Wilayah tersebut sejak itu menjadi gelisah karena kebebasan sipil dibatasi dan kebebasan media dibatasi.
Seperti pada hari pemilihan, pihak berwenang pada hari Rabu membatasi akses media asing ke upacara sumpah dan menolak memberikan izin pers kepada sebagian besar jurnalis yang bekerja dengan media internasional, termasuk The Associated Press, tanpa menyebutkan alasan apa pun.
Dalam pemilihan umum yang baru saja selesai, Konferensi Nasional memenangkan 42 kursi, terutama dari Lembah Kashmir, pusat pemberontakan anti-India, sementara BJP memperoleh 29 kursi, semuanya dari daerah Jammu yang didominasi Hindu. Kongres menang di enam daerah pemilihan.
Militan di wilayah Kashmir yang dikuasai India telah memerangi kekuasaan New Delhi sejak tahun 1989. Banyak warga Muslim Kashmir yang mendukung tujuan pemberontak untuk menyatukan wilayah tersebut, baik di bawah kekuasaan Pakistan maupun sebagai negara merdeka.
India bersikeras bahwa militansi Kashmir adalah terorisme yang disponsori Pakistan. Pakistan membantah tuduhan tersebut, dan banyak warga Kashmir menganggapnya sebagai perjuangan kebebasan yang sah. Puluhan ribu warga sipil, pemberontak, dan pasukan pemerintah telah tewas dalam konflik tersebut.
Seruan untuk mengembalikan status negara bagian Kashmir
Para ahli mengatakan pemerintahan baru, yang dilucuti dari semua kekuasaan penting, akan menghadapi tugas berat untuk memenuhi janji-janji kampanyenya melawan harapan publik yang besar untuk menolak perubahan 2019 dan kontrol ketat pemerintah federal.
Praveen Donthi, analis senior di International Crisis Group, mengatakan kekosongan politik di kawasan itu selama beberapa tahun terakhir tidak akan hilang hanya dengan pemilu saja.
“Pemerintah Modi harus membangunnya dengan memulihkan status kenegaraan penuh dan memberdayakan pemerintah,” kata Donthi. “Jika tidak, hal itu akan meningkatkan ketidakpuasan dan menjadi persiapan untuk kegagalan.”
Modi dan menteri dalam negerinya yang kuat, Amit Shah, telah berulang kali menyatakan bahwa status kenegaraan di wilayah tersebut akan dipulihkan setelah pemilihan umum, tanpa menyebutkan batas waktu.

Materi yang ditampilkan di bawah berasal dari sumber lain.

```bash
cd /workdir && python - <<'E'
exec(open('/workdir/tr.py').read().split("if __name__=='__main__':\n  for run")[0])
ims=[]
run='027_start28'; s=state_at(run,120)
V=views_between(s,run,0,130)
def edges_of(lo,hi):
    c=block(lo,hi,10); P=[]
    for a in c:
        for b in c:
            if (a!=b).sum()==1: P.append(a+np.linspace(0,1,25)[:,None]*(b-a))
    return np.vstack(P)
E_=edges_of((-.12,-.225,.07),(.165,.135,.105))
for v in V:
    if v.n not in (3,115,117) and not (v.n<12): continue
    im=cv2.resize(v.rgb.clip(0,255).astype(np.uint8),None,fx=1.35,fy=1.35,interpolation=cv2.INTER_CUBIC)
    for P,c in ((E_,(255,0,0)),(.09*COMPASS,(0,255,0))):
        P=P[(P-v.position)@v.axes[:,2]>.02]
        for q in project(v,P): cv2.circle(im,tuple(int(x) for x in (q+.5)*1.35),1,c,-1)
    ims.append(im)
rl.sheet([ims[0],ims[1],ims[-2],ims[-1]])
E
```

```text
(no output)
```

Namun, mereka berjanji untuk memblokir setiap langkah yang bertujuan untuk membatalkan perubahan 2019 tetapi berjanji untuk membantu pembangunan ekonomi di wilayah tersebut.
Sementara itu, bagi kepala menteri baru, situasinya akan sangat sulit.
“Sebagai politisi pro-India yang memimpin pemerintahan yang tidak berdaya ini, Omar Abdullah tahu keterbatasannya,” kata Donthi. “Dia akan memandang pekerjaannya sebagai penyangga untuk meredam naluri terburuk New Delhi, tetapi dia akan berusaha keras.”